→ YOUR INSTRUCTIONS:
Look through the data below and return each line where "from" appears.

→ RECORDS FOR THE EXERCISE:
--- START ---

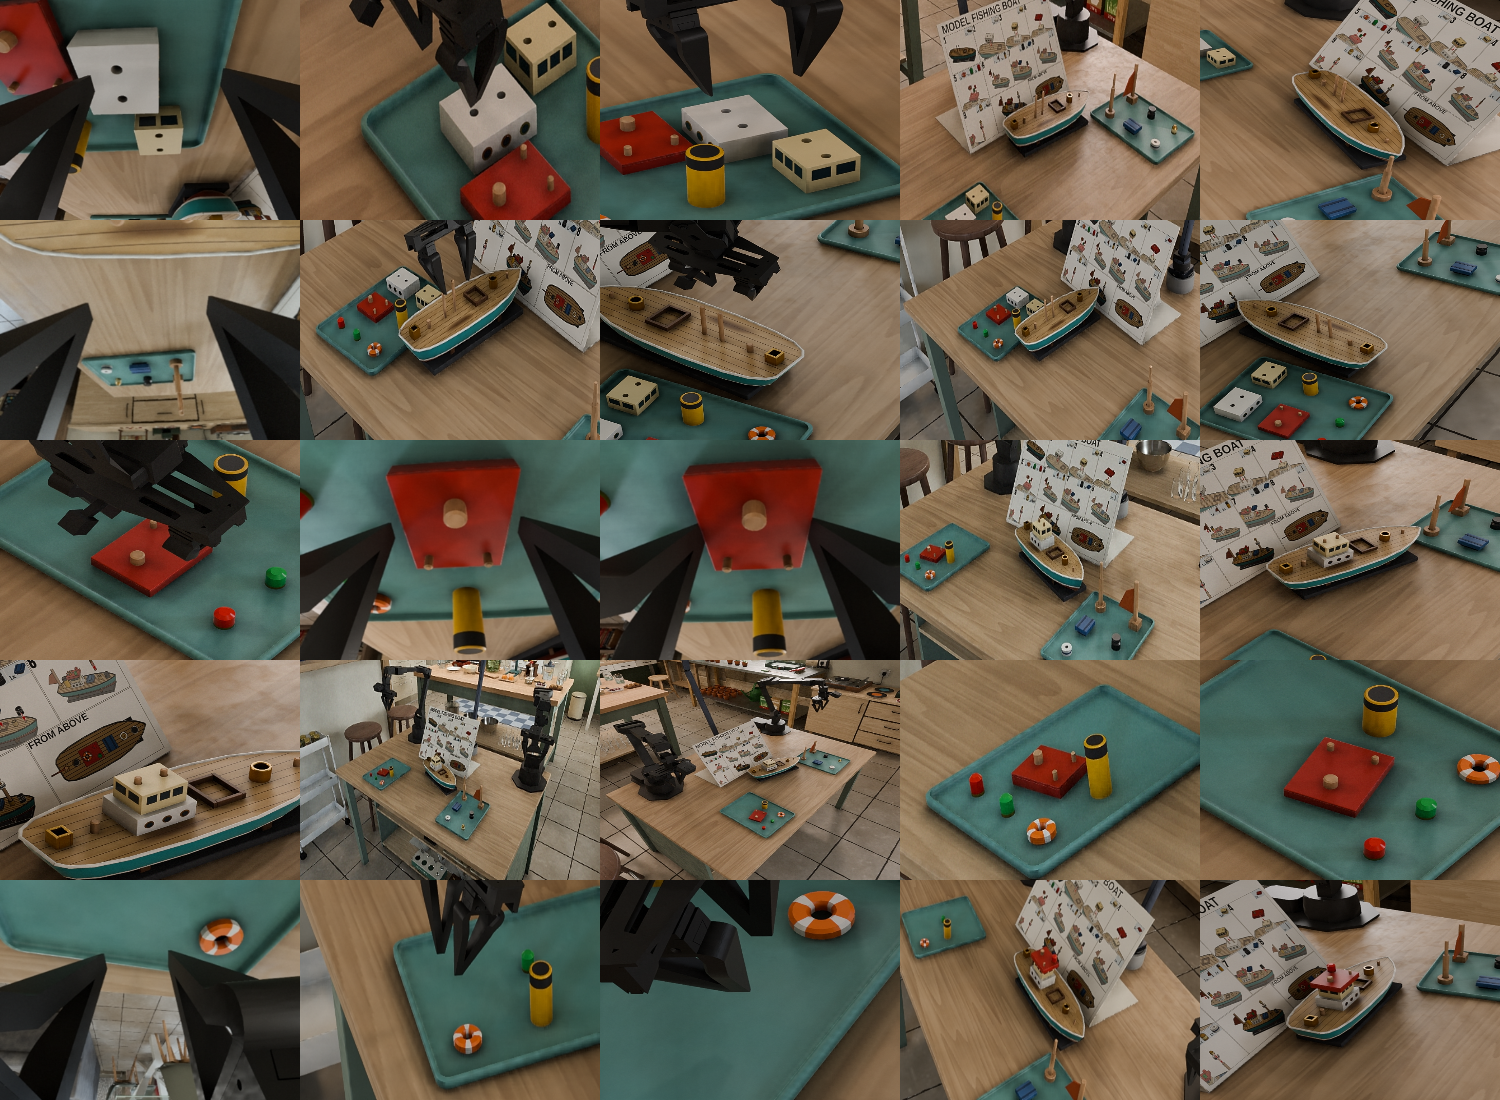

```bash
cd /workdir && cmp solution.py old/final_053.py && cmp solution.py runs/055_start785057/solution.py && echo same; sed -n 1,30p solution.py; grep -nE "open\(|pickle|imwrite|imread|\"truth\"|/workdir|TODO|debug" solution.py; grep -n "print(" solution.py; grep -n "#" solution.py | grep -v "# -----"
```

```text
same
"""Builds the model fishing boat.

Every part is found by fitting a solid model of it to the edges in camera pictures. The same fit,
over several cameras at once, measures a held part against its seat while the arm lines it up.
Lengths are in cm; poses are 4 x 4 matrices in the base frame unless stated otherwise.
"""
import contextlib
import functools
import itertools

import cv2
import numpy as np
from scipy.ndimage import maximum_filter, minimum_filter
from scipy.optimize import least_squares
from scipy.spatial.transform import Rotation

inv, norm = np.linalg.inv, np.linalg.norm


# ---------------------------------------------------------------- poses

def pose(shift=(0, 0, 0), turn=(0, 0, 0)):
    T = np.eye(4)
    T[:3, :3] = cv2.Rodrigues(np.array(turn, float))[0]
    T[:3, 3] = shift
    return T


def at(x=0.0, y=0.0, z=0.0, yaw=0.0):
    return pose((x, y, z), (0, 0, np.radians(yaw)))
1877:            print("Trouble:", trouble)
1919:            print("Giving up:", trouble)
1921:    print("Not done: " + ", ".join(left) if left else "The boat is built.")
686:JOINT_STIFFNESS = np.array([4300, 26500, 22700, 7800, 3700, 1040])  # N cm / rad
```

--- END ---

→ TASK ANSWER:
from scipy.ndimage import maximum_filter, minimum_filter
from scipy.optimize import least_squares
from scipy.spatial.transform import Rotation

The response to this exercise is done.